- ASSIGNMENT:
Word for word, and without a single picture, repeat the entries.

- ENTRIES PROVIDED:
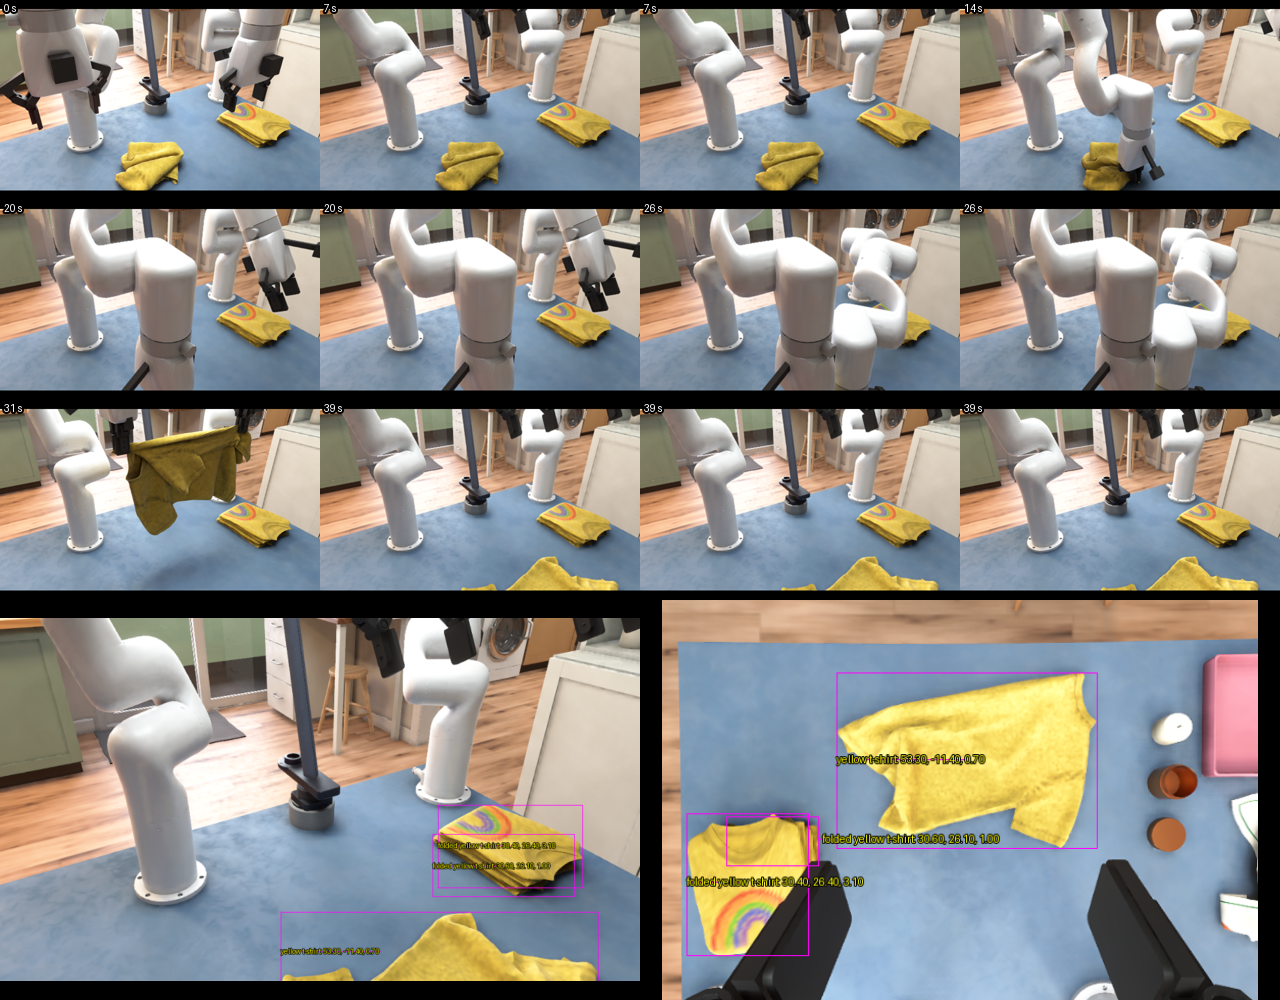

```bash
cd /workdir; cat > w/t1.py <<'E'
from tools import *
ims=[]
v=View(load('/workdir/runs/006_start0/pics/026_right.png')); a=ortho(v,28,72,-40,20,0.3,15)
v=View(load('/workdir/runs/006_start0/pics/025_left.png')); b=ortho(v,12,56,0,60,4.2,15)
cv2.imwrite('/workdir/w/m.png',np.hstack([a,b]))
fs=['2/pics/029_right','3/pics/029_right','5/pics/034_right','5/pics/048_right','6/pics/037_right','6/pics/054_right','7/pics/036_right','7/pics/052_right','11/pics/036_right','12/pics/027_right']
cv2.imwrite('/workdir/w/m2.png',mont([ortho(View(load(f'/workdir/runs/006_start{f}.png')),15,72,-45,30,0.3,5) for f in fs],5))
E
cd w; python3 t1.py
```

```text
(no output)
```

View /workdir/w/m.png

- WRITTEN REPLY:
```bash
cd /workdir; cat > w/t1.py <<'E'
from tools import *
ims=[]
v=View(load('/workdir/runs/006_start0/pics/026_right.png')); a=ortho(v,28,72,-40,20,0.3,15)
v=View(load('/workdir/runs/006_start0/pics/025_left.png')); b=ortho(v,12,56,0,60,4.2,15)
cv2.imwrite('/workdir/w/m.png',np.hstack([a,b]))
fs=['2/pics/029_right','3/pics/029_right','5/pics/034_right','5/pics/048_right','6/pics/037_right','6/pics/054_right','7/pics/036_right','7/pics/052_right','11/pics/036_right','12/pics/027_right']
cv2.imwrite('/workdir/w/m2.png',mont([ortho(View(load(f'/workdir/runs/006_start{f}.png')),15,72,-45,30,0.3,5) for f in fs],5))
E
cd w; python3 t1.py
```

```text
(no output)
```

View /workdir/w/m.png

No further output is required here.